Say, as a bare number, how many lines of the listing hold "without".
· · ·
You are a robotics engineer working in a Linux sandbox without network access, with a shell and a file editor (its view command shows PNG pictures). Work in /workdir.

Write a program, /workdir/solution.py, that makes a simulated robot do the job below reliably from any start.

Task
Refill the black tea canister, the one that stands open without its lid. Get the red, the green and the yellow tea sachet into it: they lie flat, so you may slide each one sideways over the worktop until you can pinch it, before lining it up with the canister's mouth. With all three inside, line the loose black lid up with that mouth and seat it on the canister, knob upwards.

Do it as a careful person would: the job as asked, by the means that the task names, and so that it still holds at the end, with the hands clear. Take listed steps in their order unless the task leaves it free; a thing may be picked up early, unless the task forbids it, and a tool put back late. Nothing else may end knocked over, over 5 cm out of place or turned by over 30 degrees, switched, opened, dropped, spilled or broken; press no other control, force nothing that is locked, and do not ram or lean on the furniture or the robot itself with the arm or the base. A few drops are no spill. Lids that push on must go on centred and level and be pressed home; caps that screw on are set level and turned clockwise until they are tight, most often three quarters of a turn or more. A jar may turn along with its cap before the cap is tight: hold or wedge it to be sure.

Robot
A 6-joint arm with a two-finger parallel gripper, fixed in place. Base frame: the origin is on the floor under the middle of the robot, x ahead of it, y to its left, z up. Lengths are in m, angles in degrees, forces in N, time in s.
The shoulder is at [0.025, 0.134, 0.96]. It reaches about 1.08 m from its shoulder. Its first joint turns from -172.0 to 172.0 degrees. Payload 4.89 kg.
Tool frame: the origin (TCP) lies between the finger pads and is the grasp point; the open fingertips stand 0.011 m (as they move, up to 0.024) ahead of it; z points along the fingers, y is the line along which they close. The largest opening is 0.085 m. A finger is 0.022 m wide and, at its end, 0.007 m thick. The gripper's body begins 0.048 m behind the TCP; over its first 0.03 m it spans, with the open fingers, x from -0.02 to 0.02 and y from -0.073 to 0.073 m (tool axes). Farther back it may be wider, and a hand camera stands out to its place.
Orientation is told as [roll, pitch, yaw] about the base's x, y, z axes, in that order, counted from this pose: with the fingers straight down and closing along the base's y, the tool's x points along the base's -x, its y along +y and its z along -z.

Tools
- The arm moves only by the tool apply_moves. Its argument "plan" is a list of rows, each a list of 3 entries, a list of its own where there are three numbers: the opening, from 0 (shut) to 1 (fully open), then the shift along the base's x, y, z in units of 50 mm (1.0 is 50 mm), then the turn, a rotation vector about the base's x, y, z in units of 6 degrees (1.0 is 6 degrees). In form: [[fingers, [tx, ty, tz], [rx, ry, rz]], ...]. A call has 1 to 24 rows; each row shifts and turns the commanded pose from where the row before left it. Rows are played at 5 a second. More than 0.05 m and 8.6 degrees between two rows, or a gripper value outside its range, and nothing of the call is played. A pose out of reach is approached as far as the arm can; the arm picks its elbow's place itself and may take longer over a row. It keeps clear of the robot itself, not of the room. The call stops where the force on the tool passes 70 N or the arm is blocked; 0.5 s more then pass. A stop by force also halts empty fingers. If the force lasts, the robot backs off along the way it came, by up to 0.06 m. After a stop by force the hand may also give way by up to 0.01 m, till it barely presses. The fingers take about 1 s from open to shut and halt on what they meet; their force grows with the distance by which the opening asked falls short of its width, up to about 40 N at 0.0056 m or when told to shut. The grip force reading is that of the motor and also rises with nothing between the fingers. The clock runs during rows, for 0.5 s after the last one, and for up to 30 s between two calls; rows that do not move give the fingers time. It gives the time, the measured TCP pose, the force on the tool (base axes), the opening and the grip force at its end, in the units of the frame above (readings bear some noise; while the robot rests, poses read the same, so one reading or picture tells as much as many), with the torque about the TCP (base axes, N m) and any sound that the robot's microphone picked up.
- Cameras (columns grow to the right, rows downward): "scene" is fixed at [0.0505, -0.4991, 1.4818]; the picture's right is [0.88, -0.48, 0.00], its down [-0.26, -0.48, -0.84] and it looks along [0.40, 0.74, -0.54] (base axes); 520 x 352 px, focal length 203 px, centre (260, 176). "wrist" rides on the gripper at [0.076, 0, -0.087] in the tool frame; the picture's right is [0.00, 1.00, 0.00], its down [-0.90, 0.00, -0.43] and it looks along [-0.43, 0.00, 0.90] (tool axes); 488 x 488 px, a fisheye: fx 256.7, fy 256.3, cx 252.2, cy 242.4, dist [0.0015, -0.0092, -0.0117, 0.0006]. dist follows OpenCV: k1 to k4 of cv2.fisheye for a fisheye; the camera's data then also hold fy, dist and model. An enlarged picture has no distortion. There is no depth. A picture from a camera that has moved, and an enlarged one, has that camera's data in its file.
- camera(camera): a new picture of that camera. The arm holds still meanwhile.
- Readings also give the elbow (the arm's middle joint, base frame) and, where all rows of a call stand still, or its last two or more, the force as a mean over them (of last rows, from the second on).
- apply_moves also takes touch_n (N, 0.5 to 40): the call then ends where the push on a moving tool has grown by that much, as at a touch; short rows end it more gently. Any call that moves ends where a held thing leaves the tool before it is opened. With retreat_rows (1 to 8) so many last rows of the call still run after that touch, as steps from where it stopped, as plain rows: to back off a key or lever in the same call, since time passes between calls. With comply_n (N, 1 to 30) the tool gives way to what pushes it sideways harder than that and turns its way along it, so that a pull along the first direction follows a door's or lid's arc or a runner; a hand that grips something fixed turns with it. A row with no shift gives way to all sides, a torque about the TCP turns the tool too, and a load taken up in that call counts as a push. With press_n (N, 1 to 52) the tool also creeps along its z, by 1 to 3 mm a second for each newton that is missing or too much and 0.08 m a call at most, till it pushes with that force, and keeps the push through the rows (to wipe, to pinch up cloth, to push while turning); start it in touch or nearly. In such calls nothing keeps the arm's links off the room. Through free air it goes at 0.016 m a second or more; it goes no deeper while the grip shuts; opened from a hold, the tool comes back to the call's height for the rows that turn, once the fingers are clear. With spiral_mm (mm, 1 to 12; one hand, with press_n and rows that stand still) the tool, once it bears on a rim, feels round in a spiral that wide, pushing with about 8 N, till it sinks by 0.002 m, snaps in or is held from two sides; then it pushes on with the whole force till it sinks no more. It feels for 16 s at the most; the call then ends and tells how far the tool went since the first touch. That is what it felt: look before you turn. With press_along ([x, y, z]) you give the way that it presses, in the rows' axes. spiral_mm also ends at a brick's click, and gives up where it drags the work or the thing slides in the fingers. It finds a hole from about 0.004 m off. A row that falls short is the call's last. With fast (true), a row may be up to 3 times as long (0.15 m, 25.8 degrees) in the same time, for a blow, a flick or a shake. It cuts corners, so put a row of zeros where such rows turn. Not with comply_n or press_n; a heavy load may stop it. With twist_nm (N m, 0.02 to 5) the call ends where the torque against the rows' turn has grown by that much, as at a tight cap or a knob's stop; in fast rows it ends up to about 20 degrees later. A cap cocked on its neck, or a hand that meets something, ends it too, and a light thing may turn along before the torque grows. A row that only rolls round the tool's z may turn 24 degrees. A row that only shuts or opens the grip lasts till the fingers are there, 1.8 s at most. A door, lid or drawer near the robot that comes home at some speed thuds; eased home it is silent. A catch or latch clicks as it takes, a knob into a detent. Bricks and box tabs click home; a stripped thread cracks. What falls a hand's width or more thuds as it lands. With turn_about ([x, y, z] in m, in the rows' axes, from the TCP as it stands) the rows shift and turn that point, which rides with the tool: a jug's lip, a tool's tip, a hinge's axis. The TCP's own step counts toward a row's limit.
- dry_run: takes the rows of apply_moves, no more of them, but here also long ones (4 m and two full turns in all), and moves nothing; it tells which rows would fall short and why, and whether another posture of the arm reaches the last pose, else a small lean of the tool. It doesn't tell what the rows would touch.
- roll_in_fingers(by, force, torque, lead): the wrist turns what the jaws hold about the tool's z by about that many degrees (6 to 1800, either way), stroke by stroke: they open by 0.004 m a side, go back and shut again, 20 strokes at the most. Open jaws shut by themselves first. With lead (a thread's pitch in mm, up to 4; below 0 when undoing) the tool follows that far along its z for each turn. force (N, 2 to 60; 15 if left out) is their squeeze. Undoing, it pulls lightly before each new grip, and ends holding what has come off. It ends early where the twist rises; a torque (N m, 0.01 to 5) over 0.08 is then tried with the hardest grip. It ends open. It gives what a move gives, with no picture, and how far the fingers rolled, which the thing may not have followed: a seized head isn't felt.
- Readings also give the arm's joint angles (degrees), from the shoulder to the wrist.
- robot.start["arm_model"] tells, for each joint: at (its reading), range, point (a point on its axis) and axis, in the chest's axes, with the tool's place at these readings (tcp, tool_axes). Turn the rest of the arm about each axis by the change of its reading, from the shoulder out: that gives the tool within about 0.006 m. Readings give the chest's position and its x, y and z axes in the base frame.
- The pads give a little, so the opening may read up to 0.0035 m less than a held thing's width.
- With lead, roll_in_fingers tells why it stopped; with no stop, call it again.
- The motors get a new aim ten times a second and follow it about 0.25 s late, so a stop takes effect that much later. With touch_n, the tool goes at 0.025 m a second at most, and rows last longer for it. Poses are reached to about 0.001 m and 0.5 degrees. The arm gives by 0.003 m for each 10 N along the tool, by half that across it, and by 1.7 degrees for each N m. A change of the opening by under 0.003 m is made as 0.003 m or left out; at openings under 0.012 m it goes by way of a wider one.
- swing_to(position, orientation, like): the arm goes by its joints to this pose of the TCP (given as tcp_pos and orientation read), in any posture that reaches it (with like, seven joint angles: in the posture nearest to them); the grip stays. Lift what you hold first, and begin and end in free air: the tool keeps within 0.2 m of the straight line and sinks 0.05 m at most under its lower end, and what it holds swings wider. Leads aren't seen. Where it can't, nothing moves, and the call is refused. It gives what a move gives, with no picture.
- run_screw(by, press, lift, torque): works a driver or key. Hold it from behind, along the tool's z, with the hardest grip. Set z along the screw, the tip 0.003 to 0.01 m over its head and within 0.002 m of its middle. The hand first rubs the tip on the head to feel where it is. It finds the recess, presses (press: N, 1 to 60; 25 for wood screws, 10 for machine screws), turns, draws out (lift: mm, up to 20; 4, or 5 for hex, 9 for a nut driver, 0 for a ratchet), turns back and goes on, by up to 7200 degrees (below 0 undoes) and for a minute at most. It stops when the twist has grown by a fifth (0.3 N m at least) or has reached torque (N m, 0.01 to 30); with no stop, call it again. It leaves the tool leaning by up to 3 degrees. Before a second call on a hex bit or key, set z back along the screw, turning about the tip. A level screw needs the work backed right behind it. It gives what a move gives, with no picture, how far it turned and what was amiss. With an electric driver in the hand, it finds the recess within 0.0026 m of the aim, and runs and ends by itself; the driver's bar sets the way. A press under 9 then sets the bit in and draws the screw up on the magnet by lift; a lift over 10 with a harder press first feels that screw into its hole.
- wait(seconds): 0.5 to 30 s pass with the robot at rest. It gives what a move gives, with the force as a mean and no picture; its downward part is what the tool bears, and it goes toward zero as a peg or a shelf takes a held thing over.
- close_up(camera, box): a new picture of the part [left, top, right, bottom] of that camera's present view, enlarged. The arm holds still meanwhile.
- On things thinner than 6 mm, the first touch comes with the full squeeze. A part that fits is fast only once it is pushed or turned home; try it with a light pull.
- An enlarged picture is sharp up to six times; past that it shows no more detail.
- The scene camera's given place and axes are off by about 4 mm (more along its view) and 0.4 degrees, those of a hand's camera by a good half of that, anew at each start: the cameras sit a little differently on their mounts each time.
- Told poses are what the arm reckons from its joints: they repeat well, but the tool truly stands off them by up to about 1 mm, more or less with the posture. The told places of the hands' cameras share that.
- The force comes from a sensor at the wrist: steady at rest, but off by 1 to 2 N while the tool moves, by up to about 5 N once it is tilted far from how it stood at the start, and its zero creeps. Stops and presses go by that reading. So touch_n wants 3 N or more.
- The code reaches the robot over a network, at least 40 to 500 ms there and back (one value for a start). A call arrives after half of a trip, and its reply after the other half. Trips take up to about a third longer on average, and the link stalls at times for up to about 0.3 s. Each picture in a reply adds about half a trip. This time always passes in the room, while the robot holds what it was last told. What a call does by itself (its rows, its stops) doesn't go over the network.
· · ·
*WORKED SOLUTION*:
2